A 75 kg moderate exerciser, 2100 kcal target for a moderate cut. Protein at 1.8 g/kg: 75 × 1.8 = 135 g → 540 kcal. Fat at 0.8 g/kg: 75 × 0.8 = 60 g → 540 kcal. Carbs: (2100 − 540 − 540) / 4 = 255 g → 1020 kcal. Final split: 135 P / 60 F / 255 C. Ratios: 26 % / 26 % / 48 %. Reasonable, with no carb-loaded sport in the picture; for an endurance athlete, pull fat down and carbs up.

Body-weight-driven split

P 1.8/kg, F 0.8/kg, C fills the rest

Two anchors, one residual.

135 P + 60 F (1080 kcal) → 255 g C (1020 kcal)

= 135 / 60 / 255 g

Tracking doesn't have to be perfect.

Hitting macros within ±10 % daily is fine for results; obsessing about ±2 g of protein is wasteful. Weekly averages matter more than daily ones — a day at 110 g protein followed by a day at 160 g averages to the target. Apps that demand precise daily compliance burn out users faster than ones that allow flexibility within a weekly window.

Frequently asked questions

Quick answers.

What are the standard calorie values for each macro?

Calculations use the standard Atwater factors: 4 kcal per gram for protein and carbohydrates, and 9 kcal per gram for fats.

Which ratio should I choose?

A balanced 40/30/30 split is common for general health, while higher protein ratios are often used for muscle preservation.
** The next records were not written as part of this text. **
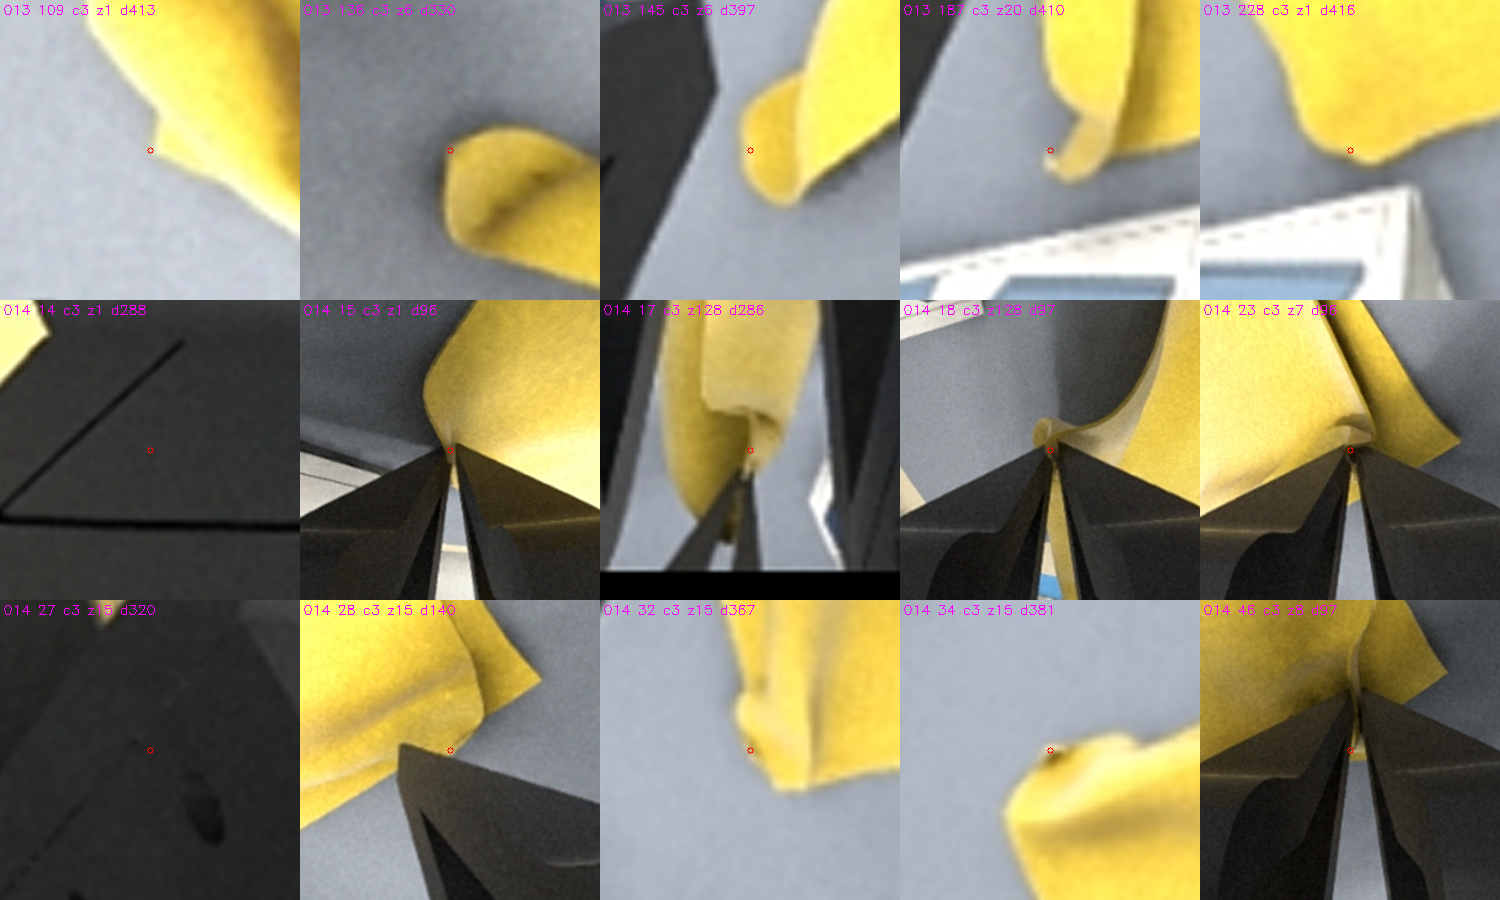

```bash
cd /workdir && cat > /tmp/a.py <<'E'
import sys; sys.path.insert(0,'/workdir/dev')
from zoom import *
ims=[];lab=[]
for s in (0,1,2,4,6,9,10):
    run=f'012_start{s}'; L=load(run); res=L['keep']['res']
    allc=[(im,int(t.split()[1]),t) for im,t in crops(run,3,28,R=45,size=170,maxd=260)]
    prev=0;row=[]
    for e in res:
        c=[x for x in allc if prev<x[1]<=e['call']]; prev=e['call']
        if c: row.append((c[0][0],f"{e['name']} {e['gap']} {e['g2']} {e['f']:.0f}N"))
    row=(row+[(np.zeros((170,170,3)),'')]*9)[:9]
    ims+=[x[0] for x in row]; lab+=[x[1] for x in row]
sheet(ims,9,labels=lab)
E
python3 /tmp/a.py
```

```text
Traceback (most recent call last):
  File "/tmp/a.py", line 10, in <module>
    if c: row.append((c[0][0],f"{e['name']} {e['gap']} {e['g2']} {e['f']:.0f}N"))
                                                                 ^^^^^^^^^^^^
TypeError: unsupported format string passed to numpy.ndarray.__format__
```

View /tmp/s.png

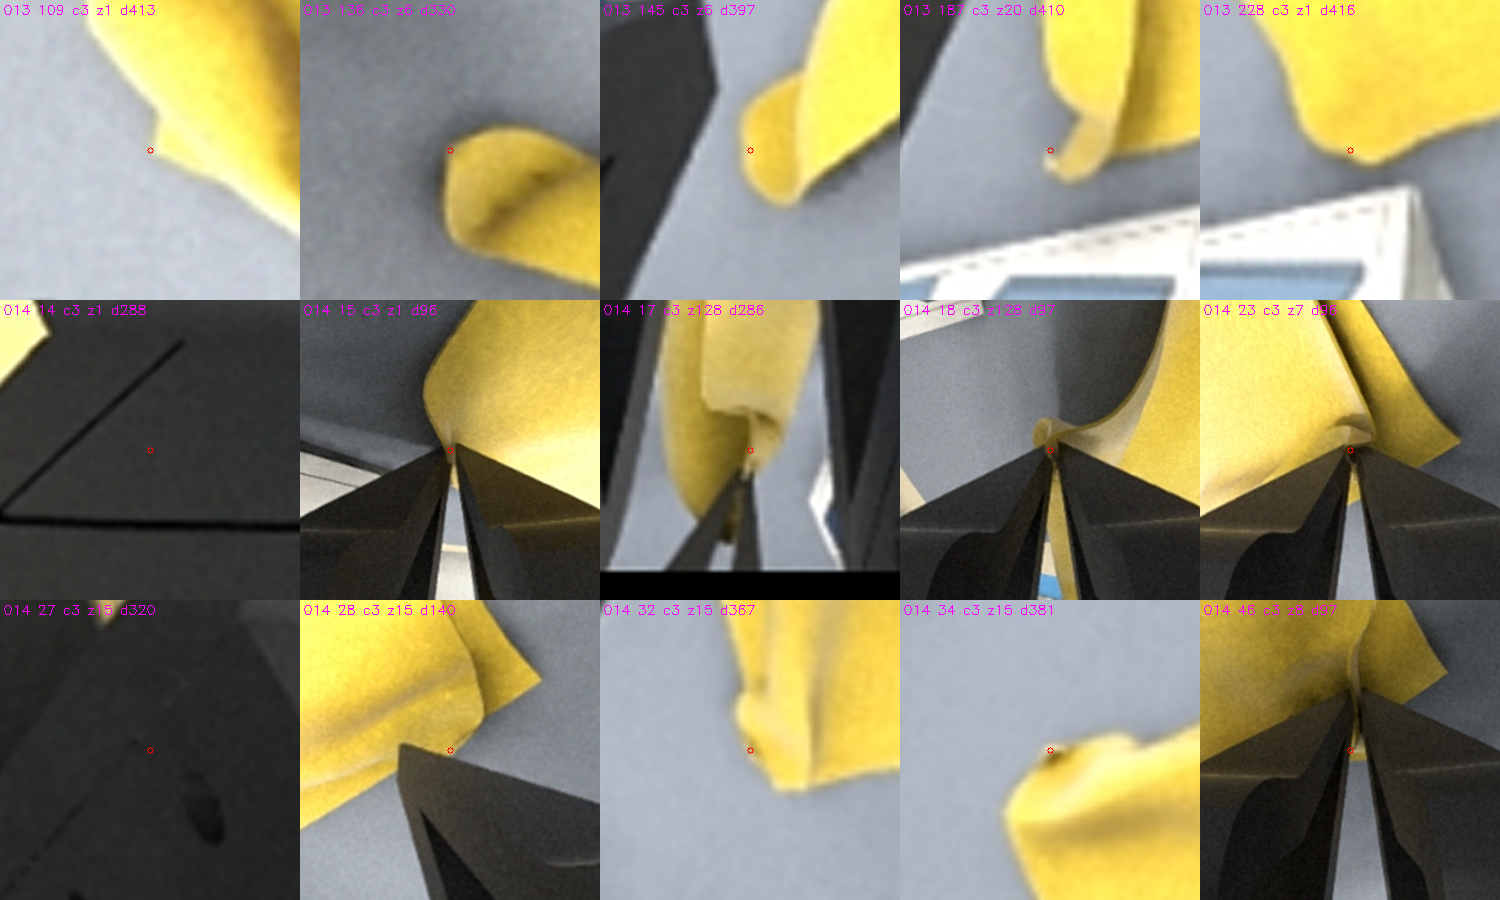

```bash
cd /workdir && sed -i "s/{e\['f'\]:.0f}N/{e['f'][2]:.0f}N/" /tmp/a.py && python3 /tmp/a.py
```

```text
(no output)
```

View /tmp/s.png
Consult a professional to determine the best ratio for your specific physiological needs.

Is my health data stored?

No. All inputs and results remain in your browser session and are never transmitted to a server or stored externally.

Can I set custom percentages?

Yes. You can manually adjust the percentage sliders to ensure the total equals 100% for a bespoke nutritional plan.